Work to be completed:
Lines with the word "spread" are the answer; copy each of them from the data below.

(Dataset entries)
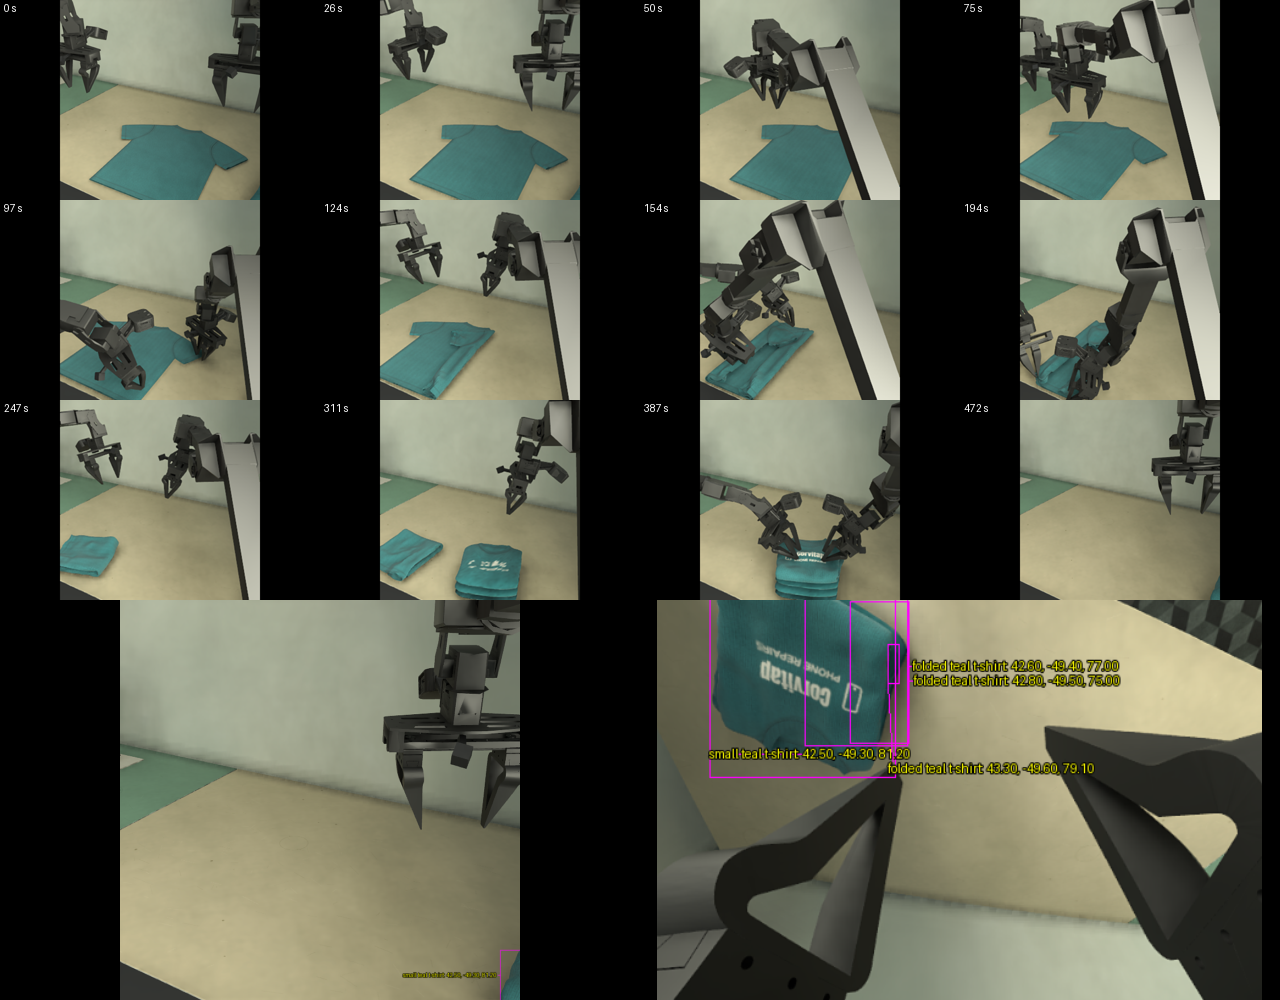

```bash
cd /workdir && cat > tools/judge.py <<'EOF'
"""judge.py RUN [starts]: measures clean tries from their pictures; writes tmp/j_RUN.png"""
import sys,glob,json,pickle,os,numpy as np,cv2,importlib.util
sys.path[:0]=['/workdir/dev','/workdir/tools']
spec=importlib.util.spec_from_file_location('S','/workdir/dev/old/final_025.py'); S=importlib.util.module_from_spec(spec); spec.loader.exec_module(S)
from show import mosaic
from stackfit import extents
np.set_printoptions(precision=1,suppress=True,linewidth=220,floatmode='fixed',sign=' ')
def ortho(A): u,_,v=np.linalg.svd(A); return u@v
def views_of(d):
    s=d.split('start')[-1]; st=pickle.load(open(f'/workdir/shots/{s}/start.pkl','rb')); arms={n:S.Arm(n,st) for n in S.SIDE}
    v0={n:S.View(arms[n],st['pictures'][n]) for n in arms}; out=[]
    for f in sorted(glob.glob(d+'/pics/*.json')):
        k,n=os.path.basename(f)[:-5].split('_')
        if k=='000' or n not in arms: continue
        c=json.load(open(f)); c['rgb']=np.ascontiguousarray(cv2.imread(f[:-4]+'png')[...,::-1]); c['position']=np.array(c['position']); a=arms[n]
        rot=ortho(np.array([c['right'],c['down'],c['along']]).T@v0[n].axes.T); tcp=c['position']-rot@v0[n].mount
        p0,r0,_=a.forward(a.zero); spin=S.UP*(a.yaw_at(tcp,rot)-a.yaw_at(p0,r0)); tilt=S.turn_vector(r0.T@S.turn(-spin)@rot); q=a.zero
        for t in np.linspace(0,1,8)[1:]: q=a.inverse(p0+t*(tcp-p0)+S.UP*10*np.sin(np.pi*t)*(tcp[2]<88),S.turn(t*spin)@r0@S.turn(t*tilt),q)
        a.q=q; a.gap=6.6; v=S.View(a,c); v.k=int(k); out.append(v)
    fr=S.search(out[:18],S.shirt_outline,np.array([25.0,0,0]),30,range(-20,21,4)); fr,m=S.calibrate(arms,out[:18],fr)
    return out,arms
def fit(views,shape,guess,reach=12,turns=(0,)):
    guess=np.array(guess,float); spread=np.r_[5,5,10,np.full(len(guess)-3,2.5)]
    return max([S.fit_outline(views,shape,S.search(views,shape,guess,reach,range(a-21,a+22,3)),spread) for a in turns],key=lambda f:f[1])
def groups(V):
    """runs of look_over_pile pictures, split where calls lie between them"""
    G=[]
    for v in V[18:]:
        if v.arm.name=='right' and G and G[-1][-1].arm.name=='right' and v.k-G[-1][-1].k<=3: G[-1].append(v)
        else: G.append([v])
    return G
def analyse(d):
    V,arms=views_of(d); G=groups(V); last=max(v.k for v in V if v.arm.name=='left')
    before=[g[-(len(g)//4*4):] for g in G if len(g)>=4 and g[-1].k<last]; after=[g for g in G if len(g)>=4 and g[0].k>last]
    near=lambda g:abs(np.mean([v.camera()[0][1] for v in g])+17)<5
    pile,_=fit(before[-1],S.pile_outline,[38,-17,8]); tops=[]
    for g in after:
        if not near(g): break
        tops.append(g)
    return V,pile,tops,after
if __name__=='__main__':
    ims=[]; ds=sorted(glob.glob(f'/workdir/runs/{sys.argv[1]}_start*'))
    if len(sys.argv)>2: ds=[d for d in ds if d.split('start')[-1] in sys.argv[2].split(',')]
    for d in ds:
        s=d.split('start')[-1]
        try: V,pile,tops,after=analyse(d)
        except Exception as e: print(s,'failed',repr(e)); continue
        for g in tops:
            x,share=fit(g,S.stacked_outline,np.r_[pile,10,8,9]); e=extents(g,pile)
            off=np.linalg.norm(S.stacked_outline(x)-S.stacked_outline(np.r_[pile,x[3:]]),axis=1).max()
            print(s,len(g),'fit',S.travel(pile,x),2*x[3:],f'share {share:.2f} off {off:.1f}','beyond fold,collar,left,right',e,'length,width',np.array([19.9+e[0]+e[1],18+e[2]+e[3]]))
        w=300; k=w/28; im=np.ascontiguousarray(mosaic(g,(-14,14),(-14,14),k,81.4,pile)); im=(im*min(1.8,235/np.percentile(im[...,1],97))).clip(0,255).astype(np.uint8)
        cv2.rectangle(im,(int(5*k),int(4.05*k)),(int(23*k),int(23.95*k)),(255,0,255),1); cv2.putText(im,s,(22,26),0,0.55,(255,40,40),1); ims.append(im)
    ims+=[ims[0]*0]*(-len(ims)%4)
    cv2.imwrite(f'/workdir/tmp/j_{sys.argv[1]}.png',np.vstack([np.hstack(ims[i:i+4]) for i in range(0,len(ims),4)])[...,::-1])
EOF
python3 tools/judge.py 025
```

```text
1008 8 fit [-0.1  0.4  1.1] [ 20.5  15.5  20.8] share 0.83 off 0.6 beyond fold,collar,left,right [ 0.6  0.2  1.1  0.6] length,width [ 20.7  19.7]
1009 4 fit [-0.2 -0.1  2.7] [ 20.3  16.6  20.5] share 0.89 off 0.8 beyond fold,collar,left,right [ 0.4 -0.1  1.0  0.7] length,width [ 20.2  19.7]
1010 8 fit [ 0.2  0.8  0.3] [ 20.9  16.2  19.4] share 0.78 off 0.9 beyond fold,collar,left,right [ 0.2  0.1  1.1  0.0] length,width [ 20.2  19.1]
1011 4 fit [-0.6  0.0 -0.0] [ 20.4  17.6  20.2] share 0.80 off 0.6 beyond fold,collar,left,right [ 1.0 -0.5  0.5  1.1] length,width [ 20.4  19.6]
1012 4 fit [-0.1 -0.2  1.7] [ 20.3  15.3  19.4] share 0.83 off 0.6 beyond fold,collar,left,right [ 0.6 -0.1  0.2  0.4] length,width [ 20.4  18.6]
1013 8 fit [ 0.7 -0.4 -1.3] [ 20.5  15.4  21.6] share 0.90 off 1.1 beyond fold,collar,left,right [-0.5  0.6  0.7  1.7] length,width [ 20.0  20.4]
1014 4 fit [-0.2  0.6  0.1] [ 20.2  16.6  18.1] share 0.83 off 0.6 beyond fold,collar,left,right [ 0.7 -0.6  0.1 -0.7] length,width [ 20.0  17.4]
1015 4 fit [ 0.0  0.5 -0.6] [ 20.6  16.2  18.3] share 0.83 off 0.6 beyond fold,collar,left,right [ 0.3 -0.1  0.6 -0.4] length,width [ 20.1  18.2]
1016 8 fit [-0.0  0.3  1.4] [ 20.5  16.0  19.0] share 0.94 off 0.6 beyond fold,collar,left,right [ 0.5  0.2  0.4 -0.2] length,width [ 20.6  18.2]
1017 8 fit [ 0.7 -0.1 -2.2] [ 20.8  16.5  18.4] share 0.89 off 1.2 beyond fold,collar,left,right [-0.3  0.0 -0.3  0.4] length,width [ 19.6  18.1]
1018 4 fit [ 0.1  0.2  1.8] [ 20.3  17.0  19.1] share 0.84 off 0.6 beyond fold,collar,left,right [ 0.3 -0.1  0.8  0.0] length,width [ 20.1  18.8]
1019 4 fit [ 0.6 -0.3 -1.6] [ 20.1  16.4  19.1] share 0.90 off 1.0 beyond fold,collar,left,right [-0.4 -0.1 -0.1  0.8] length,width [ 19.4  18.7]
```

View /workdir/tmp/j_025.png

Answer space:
    guess=np.array(guess,float); spread=np.r_[5,5,10,np.full(len(guess)-3,2.5)]
    return max([S.fit_outline(views,shape,S.search(views,shape,guess,reach,range(a-21,a+22,3)),spread) for a in turns],key=lambda f:f[1])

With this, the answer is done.